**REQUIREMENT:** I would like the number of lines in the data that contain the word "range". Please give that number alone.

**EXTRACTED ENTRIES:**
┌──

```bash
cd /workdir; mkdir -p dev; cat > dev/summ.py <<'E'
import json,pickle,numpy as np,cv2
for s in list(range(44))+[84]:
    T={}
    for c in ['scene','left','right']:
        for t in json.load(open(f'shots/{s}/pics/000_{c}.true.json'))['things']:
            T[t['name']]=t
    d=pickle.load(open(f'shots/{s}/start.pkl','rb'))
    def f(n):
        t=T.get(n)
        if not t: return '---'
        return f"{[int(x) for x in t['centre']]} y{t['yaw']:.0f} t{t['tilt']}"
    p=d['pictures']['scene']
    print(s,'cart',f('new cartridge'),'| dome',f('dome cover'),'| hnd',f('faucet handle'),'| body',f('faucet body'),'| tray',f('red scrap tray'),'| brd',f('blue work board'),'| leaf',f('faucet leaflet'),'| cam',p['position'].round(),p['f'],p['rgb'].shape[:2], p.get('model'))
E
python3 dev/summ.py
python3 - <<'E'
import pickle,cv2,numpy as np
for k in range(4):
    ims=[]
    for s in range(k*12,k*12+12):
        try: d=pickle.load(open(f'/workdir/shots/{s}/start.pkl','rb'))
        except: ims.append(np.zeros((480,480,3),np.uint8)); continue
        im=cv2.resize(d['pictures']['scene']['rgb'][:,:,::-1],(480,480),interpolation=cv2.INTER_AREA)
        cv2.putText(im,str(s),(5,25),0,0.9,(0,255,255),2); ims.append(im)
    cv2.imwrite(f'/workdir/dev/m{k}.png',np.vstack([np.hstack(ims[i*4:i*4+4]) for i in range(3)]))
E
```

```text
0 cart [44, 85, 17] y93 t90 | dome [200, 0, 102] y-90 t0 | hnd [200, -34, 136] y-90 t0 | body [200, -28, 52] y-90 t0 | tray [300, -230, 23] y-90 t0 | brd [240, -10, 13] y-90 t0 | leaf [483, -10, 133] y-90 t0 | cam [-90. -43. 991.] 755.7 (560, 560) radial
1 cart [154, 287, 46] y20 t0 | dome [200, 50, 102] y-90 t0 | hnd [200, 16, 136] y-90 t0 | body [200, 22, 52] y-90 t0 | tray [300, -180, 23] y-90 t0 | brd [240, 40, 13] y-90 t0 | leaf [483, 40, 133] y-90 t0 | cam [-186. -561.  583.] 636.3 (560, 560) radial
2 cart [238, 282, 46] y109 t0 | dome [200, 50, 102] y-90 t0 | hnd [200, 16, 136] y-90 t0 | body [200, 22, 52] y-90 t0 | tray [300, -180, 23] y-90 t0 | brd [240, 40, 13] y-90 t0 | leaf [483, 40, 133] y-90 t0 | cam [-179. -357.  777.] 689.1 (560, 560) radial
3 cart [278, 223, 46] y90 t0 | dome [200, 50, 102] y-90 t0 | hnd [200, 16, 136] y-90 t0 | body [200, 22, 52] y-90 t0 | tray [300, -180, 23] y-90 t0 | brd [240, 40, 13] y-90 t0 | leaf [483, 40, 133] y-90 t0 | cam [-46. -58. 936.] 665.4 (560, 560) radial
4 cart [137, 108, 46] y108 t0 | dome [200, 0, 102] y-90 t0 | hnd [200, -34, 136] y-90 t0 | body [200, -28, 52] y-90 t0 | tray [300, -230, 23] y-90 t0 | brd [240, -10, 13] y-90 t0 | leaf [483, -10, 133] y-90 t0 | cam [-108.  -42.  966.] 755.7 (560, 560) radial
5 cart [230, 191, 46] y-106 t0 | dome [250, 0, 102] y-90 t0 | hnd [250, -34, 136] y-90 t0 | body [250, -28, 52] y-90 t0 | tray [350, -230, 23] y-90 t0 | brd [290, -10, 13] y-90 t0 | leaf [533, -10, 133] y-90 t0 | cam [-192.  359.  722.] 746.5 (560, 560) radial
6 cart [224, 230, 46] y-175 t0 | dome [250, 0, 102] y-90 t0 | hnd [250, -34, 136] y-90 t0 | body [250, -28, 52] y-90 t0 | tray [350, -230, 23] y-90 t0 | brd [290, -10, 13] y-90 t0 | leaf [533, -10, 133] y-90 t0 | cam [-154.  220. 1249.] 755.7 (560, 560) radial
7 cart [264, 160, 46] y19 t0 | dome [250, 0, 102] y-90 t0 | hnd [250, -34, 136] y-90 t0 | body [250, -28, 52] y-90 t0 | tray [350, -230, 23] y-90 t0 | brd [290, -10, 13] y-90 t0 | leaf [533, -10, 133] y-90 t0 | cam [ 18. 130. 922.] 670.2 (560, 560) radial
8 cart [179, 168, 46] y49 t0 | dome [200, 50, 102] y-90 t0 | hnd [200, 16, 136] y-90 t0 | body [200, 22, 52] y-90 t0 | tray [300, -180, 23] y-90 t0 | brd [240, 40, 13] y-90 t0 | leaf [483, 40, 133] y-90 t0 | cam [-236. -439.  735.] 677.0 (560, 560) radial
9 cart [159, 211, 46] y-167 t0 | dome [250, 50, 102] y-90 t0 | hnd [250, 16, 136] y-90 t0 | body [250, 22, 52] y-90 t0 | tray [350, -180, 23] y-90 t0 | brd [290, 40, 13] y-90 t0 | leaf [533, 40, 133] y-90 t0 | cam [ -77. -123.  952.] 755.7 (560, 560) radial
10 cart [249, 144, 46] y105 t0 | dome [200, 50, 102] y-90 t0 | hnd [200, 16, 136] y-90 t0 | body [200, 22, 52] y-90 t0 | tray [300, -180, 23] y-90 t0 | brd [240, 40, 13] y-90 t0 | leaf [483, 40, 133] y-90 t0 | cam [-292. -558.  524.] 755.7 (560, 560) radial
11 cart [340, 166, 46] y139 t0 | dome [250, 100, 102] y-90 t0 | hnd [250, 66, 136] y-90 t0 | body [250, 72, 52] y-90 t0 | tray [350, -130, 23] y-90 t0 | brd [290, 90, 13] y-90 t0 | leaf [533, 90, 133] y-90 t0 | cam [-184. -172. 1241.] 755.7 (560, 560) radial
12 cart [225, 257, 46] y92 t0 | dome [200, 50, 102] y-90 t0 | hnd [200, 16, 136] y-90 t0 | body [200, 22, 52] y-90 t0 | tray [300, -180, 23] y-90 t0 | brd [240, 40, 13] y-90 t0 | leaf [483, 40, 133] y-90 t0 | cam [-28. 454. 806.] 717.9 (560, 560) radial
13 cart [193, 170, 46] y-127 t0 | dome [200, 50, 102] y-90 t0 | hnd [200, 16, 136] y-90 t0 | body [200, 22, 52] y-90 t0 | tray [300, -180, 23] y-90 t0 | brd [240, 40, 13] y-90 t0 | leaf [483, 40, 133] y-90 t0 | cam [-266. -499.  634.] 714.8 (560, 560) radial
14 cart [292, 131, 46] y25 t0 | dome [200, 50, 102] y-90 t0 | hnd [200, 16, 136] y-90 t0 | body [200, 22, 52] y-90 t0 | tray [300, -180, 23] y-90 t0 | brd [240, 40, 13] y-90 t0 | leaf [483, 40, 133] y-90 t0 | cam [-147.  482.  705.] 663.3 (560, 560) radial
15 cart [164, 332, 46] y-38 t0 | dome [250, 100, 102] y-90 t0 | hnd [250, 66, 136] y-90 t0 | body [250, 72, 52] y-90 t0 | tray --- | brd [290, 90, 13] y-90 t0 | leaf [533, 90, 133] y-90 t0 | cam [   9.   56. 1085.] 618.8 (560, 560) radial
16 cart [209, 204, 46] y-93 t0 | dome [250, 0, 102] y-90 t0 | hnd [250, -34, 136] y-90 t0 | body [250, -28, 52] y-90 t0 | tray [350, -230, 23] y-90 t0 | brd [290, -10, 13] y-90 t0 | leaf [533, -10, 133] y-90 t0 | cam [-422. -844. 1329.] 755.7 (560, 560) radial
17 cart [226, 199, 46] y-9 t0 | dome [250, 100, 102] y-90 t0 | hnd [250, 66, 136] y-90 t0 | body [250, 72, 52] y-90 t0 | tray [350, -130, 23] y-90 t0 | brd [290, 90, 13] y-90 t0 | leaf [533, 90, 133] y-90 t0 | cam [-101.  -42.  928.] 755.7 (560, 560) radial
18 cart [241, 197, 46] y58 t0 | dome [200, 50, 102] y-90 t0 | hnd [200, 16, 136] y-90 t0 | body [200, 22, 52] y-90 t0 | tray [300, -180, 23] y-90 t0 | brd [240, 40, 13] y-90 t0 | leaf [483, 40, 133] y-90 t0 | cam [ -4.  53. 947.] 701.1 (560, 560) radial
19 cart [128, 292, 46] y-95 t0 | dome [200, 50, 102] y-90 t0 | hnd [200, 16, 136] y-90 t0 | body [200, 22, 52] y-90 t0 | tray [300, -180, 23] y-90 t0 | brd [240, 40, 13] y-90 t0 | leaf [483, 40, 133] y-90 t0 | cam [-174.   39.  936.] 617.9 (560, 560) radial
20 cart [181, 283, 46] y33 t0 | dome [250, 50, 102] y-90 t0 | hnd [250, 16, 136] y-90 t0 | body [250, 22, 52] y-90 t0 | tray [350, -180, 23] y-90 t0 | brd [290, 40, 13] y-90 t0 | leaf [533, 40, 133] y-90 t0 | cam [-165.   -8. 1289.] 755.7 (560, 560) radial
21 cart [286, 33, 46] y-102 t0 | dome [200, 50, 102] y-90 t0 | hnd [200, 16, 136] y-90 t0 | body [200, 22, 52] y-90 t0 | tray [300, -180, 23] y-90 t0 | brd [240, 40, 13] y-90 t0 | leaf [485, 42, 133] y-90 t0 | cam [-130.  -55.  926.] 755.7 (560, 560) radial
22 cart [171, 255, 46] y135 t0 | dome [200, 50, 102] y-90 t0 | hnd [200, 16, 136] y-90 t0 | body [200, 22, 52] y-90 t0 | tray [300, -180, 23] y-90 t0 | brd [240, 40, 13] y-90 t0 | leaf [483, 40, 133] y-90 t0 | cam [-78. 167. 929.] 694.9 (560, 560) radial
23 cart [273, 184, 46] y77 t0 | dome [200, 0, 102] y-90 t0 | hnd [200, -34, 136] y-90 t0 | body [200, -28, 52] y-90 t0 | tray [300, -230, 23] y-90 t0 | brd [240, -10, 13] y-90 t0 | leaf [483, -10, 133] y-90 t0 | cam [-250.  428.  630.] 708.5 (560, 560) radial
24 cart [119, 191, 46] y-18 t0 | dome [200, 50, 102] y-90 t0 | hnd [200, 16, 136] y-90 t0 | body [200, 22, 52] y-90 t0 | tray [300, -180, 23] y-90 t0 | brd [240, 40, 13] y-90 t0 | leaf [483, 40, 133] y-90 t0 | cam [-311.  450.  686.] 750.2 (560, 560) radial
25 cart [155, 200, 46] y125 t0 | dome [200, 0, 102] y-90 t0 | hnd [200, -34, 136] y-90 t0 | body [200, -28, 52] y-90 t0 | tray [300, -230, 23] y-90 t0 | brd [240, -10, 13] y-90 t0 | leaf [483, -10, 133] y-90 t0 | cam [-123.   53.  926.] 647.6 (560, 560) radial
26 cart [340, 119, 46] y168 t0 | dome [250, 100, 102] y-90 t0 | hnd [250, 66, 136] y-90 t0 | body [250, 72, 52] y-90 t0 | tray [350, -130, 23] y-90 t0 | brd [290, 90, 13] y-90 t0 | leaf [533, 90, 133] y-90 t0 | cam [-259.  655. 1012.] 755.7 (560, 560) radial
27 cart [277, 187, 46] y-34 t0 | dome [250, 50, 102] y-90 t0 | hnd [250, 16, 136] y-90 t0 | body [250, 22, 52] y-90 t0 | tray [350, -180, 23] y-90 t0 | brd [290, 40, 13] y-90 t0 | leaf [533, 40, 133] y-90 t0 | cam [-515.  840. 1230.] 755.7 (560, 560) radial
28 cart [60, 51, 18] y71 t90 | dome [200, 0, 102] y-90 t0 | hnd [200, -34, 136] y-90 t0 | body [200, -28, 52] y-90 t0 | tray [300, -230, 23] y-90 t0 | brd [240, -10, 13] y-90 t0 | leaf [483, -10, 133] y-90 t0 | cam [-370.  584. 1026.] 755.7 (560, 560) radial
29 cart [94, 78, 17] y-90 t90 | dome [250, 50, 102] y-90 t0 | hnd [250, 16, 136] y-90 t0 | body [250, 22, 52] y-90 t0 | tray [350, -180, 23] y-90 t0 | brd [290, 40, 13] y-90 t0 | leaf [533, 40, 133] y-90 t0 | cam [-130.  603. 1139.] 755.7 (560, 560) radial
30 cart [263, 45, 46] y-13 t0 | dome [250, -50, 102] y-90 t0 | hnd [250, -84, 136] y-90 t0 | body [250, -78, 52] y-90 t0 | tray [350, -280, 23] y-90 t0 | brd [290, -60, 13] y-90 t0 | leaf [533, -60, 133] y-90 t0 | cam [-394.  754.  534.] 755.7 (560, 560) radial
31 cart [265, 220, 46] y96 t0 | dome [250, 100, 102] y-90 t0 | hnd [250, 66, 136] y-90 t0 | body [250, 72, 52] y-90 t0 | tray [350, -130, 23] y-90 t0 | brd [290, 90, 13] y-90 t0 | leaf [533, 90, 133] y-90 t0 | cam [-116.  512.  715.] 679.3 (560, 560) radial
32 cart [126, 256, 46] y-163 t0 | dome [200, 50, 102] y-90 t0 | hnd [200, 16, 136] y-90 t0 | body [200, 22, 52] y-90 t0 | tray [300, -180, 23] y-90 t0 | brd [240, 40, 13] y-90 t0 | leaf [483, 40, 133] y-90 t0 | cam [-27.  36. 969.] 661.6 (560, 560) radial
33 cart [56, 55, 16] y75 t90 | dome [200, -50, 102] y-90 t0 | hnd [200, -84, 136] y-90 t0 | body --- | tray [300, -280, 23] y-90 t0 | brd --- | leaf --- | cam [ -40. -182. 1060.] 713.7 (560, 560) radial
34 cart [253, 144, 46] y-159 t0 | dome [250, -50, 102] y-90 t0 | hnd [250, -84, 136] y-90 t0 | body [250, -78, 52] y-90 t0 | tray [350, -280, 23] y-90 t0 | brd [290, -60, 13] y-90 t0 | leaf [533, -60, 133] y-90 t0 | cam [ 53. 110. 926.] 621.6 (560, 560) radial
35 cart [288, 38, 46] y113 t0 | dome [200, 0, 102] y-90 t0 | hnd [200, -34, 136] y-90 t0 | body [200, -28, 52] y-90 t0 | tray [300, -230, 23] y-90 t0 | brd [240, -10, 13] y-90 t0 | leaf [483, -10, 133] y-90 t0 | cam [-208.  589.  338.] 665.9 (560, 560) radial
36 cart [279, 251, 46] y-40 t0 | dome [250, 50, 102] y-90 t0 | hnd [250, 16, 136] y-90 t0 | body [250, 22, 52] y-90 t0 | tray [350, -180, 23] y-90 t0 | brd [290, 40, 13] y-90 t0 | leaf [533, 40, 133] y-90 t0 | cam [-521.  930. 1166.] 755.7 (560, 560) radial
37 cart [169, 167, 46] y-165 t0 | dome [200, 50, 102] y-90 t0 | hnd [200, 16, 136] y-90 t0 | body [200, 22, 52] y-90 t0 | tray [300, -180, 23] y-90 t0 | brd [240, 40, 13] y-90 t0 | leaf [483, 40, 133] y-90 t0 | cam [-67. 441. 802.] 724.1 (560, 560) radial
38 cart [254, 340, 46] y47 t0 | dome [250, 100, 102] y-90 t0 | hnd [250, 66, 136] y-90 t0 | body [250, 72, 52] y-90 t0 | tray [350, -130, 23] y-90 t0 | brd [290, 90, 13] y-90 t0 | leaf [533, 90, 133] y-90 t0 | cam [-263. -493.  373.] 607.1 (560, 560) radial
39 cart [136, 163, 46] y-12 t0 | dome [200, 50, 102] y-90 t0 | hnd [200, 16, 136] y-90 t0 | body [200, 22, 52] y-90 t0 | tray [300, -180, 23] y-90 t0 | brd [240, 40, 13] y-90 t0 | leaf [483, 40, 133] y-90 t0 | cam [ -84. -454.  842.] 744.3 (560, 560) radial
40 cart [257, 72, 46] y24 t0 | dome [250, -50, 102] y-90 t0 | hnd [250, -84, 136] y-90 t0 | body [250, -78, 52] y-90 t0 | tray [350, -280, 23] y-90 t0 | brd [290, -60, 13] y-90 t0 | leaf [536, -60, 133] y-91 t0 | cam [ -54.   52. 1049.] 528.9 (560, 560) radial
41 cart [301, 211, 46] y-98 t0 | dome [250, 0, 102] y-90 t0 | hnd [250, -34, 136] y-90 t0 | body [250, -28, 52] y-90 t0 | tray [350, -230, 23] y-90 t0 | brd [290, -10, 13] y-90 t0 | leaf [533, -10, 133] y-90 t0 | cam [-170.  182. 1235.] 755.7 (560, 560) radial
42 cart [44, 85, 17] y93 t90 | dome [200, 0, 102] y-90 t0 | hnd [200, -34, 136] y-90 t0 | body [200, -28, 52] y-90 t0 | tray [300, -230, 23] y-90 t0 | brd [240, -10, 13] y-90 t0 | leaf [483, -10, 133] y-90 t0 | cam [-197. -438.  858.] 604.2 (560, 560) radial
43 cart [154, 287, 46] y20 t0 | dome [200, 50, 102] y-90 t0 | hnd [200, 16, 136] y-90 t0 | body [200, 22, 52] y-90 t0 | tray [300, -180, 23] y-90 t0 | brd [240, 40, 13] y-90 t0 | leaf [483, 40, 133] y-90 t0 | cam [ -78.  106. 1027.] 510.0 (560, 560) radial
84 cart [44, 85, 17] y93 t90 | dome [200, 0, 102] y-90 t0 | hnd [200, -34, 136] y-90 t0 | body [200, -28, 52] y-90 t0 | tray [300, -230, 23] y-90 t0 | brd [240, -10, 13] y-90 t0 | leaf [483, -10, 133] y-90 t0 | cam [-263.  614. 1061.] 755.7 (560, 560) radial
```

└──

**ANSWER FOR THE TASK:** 4